Я подбежал к ней и, протолкнув ей в рот большой палец, изо всей силы прижал её язык к подъязычной области. Её зубы начали стискиваться, подобно заострённым тискам с мощным давлением. Её рот заполнился моей кровью. «Если она откусит мой палец, она может подавиться им, точно так же как и языком», промелькнуло у меня в голове, пока я второй рукой, наконец, дотянувшись до телефонного аппарата, набирал «03».
Я провёл тогда с ней сутки в токсикологии. Мне выдали список лекарств, которые я должен был приобрести. Мне необходимо было занять денег на эти лекарства, потому что у самого не хватило бы. Я решил начать завтра утром со своего рабочего места. Организация, в которой я работал к тому времени уже должна была мне несколько месячных зарплат, но это ничего не значило, никому тогда ничего не платили. Бывшие советские люди учились обходиться без денег, перебиваясь натуральным хозяйством и расширенной системой семейной взаимовыручки. Пока я попросил у врачей отделения сделать всё необходимое, уголь, гемодез и т. д. в долг. Ночью пришлось удерживать её в постели, потому что она соскакивала, дралась с медсёстрами, норовила убежать бродить по коридорам больницы. Один раз я задремал, и потом, когда спохватился, нашёл её в ординаторской. Она стояла у окна и разговаривала с Луной:
— Мне никогда, никогда ещё в жизни не было так плохо… Ты хоть когда-нибудь, хоть где-нибудь на свете видела такое же одинокое существо, как я?.. — и её затрясло от сдавленных рыданий.

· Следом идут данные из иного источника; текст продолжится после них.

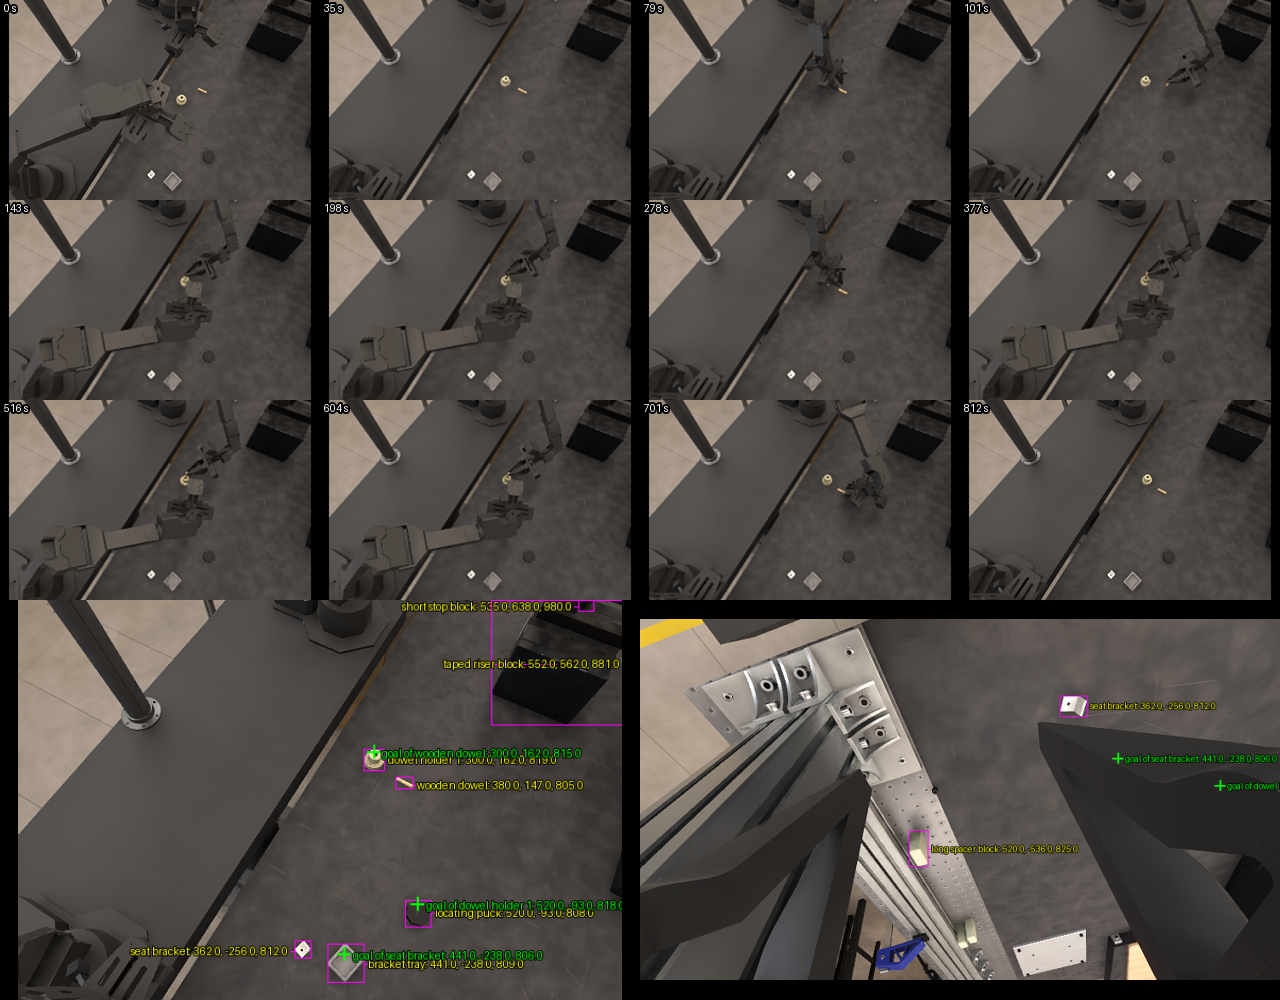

Она ушла из группы, а Федян в то время полностью переключился на синтезаторы, секвенсеры и прочую дребедень в том же духе. Он подружился с профессиональными музыкантами с одной небольшой студии. В обмен на его помощь в аранжировках и студийных записях, они охотно предоставляли ему время поколдовать над своим «Роландом», и он целыми днями теперь зависал там.
Однажды ночью ко мне в дверь постучалась Альфия. Она попросила меня закрыть дверь и никому не открывать. Сказала, что пришла под мою защиту. Она действительно казалась чем-то напуганной и немного растерянной. Она сказала мне, что в её жизни внезапно всё меняется, и неизвестно к лучшему, или худшему. Объяснять она не хотела, а я не стал расспрашивать. В моей компании она быстро пришла в себя, стала самой собой, такой, какой я её всегда любил. Когда я услышал от неё слова любви, я позволил чувству, которое так усиленно гнал от себя из робости, заполонить собой всё моё существо. Первые нежные прикосновения, первые, робкие поцелуи чуть не разорвали моё заходящееся в бешеных ритмах сердце, они заставили меня почувствовать себя перед лицом какой-то необъятной, непостижимой тайны жизни, которую могла открыть мне только Альфия. Её глаза, её губы, её миниатюрное стройное тело, вызывали во мне ощущения, которые едва умещались в моём сердце, настолько они казались больше чем я. Её близость заставила меня начисто забыть обо всём, затеряться во времени и пространстве, ощутить себя эфемерной пылинкой, сгинувшей в просторах Вселенной. Мы изучали друг друга, рассказывали истории из жизни, смеялись, и клялись в вечной любви. Она заснула как ребёнок, пока я расчёсывал ей волосы гребешком.